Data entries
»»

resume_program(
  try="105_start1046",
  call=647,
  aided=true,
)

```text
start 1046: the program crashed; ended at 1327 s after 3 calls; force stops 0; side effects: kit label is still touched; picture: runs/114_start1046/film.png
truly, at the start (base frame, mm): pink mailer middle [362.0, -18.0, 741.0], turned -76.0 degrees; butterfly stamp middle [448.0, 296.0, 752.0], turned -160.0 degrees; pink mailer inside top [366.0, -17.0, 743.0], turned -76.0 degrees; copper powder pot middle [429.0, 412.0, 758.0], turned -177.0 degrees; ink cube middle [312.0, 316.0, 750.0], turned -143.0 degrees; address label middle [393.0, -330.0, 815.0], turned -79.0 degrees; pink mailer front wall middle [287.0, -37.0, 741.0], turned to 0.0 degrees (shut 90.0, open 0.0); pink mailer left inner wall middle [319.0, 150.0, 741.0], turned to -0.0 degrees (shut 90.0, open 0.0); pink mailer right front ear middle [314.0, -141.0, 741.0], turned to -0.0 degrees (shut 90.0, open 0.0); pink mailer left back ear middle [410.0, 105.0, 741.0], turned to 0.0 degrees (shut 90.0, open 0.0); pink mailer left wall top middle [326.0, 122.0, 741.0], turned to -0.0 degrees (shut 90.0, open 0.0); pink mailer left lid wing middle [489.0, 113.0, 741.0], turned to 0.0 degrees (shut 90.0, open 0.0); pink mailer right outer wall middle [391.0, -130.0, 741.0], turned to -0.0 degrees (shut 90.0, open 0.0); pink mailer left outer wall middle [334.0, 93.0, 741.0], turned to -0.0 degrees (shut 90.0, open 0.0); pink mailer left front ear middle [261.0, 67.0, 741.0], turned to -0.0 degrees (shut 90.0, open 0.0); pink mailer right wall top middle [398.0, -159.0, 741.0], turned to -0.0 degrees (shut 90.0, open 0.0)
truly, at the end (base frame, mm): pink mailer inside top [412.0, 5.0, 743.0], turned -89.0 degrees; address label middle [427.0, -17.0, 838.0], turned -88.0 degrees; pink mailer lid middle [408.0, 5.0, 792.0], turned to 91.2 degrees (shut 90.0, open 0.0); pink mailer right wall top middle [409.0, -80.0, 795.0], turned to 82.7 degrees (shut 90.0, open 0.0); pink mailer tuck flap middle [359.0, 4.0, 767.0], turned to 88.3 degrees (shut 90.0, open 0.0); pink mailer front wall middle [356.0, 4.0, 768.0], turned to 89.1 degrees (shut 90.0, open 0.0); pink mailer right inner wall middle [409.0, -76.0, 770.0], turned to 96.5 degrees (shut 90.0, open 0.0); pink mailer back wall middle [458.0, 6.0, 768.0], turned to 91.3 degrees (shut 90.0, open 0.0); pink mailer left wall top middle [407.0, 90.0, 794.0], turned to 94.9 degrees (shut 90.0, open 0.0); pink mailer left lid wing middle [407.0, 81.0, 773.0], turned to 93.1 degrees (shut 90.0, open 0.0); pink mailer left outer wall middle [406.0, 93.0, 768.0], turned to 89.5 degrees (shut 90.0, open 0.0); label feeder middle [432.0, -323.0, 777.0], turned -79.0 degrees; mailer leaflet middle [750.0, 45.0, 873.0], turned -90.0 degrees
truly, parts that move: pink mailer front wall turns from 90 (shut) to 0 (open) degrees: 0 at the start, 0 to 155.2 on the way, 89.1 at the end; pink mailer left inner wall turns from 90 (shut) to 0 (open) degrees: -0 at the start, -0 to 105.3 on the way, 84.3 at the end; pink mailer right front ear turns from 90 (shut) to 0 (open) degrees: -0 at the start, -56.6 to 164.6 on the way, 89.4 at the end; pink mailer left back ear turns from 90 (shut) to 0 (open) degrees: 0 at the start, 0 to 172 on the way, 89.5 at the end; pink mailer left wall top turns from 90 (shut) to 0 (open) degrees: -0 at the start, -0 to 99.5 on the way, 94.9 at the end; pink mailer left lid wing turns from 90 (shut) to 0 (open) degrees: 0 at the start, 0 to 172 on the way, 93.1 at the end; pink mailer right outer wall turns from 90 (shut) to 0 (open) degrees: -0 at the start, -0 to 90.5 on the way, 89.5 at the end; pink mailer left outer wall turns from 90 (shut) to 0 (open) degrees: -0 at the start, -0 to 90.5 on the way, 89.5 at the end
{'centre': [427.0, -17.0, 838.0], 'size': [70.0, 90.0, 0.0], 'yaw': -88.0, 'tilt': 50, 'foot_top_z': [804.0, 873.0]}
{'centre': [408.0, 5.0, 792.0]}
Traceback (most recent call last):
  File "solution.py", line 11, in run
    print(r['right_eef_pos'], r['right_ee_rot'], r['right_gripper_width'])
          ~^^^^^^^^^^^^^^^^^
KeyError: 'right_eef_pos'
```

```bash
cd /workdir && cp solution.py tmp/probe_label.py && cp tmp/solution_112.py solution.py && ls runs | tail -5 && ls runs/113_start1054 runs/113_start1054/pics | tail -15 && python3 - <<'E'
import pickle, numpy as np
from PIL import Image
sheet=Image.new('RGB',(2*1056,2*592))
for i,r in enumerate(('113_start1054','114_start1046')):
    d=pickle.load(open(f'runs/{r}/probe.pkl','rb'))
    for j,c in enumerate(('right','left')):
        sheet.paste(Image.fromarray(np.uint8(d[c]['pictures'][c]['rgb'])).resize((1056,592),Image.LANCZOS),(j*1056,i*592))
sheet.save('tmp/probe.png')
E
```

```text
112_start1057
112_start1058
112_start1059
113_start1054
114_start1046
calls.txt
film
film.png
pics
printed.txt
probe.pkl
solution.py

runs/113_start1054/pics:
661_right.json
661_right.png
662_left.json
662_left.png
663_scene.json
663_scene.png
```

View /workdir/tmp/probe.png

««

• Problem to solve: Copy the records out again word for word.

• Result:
resume_program(
  try="105_start1046",
  call=647,
  aided=true,
)

```text
start 1046: the program crashed; ended at 1327 s after 3 calls; force stops 0; side effects: kit label is still touched; picture: runs/114_start1046/film.png
truly, at the start (base frame, mm): pink mailer middle [362.0, -18.0, 741.0], turned -76.0 degrees; butterfly stamp middle [448.0, 296.0, 752.0], turned -160.0 degrees; pink mailer inside top [366.0, -17.0, 743.0], turned -76.0 degrees; copper powder pot middle [429.0, 412.0, 758.0], turned -177.0 degrees; ink cube middle [312.0, 316.0, 750.0], turned -143.0 degrees; address label middle [393.0, -330.0, 815.0], turned -79.0 degrees; pink mailer front wall middle [287.0, -37.0, 741.0], turned to 0.0 degrees (shut 90.0, open 0.0); pink mailer left inner wall middle [319.0, 150.0, 741.0], turned to -0.0 degrees (shut 90.0, open 0.0); pink mailer right front ear middle [314.0, -141.0, 741.0], turned to -0.0 degrees (shut 90.0, open 0.0); pink mailer left back ear middle [410.0, 105.0, 741.0], turned to 0.0 degrees (shut 90.0, open 0.0); pink mailer left wall top middle [326.0, 122.0, 741.0], turned to -0.0 degrees (shut 90.0, open 0.0); pink mailer left lid wing middle [489.0, 113.0, 741.0], turned to 0.0 degrees (shut 90.0, open 0.0); pink mailer right outer wall middle [391.0, -130.0, 741.0], turned to -0.0 degrees (shut 90.0, open 0.0); pink mailer left outer wall middle [334.0, 93.0, 741.0], turned to -0.0 degrees (shut 90.0, open 0.0); pink mailer left front ear middle [261.0, 67.0, 741.0], turned to -0.0 degrees (shut 90.0, open 0.0); pink mailer right wall top middle [398.0, -159.0, 741.0], turned to -0.0 degrees (shut 90.0, open 0.0)
truly, at the end (base frame, mm): pink mailer inside top [412.0, 5.0, 743.0], turned -89.0 degrees; address label middle [427.0, -17.0, 838.0], turned -88.0 degrees; pink mailer lid middle [408.0, 5.0, 792.0], turned to 91.2 degrees (shut 90.0, open 0.0); pink mailer right wall top middle [409.0, -80.0, 795.0], turned to 82.7 degrees (shut 90.0, open 0.0); pink mailer tuck flap middle [359.0, 4.0, 767.0], turned to 88.3 degrees (shut 90.0, open 0.0); pink mailer front wall middle [356.0, 4.0, 768.0], turned to 89.1 degrees (shut 90.0, open 0.0); pink mailer right inner wall middle [409.0, -76.0, 770.0], turned to 96.5 degrees (shut 90.0, open 0.0); pink mailer back wall middle [458.0, 6.0, 768.0], turned to 91.3 degrees (shut 90.0, open 0.0); pink mailer left wall top middle [407.0, 90.0, 794.0], turned to 94.9 degrees (shut 90.0, open 0.0); pink mailer left lid wing middle [407.0, 81.0, 773.0], turned to 93.1 degrees (shut 90.0, open 0.0); pink mailer left outer wall middle [406.0, 93.0, 768.0], turned to 89.5 degrees (shut 90.0, open 0.0); label feeder middle [432.0, -323.0, 777.0], turned -79.0 degrees; mailer leaflet middle [750.0, 45.0, 873.0], turned -90.0 degrees
truly, parts that move: pink mailer front wall turns from 90 (shut) to 0 (open) degrees: 0 at the start, 0 to 155.2 on the way, 89.1 at the end; pink mailer left inner wall turns from 90 (shut) to 0 (open) degrees: -0 at the start, -0 to 105.3 on the way, 84.3 at the end; pink mailer right front ear turns from 90 (shut) to 0 (open) degrees: -0 at the start, -56.6 to 164.6 on the way, 89.4 at the end; pink mailer left back ear turns from 90 (shut) to 0 (open) degrees: 0 at the start, 0 to 172 on the way, 89.5 at the end; pink mailer left wall top turns from 90 (shut) to 0 (open) degrees: -0 at the start, -0 to 99.5 on the way, 94.9 at the end; pink mailer left lid wing turns from 90 (shut) to 0 (open) degrees: 0 at the start, 0 to 172 on the way, 93.1 at the end; pink mailer right outer wall turns from 90 (shut) to 0 (open) degrees: -0 at the start, -0 to 90.5 on the way, 89.5 at the end; pink mailer left outer wall turns from 90 (shut) to 0 (open) degrees: -0 at the start, -0 to 90.5 on the way, 89.5 at the end
{'centre': [427.0, -17.0, 838.0], 'size': [70.0, 90.0, 0.0], 'yaw': -88.0, 'tilt': 50, 'foot_top_z': [804.0, 873.0]}
{'centre': [408.0, 5.0, 792.0]}
Traceback (most recent call last):
  File "solution.py", line 11, in run
    print(r['right_eef_pos'], r['right_ee_rot'], r['right_gripper_width'])
          ~^^^^^^^^^^^^^^^^^
KeyError: 'right_eef_pos'
```

```bash
cd /workdir && cp solution.py tmp/probe_label.py && cp tmp/solution_112.py solution.py && ls runs | tail -5 && ls runs/113_start1054 runs/113_start1054/pics | tail -15 && python3 - <<'E'
import pickle, numpy as np
from PIL import Image
sheet=Image.new('RGB',(2*1056,2*592))
for i,r in enumerate(('113_start1054','114_start1046')):
    d=pickle.load(open(f'runs/{r}/probe.pkl','rb'))
    for j,c in enumerate(('right','left')):
        sheet.paste(Image.fromarray(np.uint8(d[c]['pictures'][c]['rgb'])).resize((1056,592),Image.LANCZOS),(j*1056,i*592))
sheet.save('tmp/probe.png')
E
```

```text
112_start1057
112_start1058
112_start1059
113_start1054
114_start1046
calls.txt
film
film.png
pics
printed.txt
probe.pkl
solution.py

runs/113_start1054/pics:
661_right.json
661_right.png
662_left.json
662_left.png
663_scene.json
663_scene.png
```

View /workdir/tmp/probe.png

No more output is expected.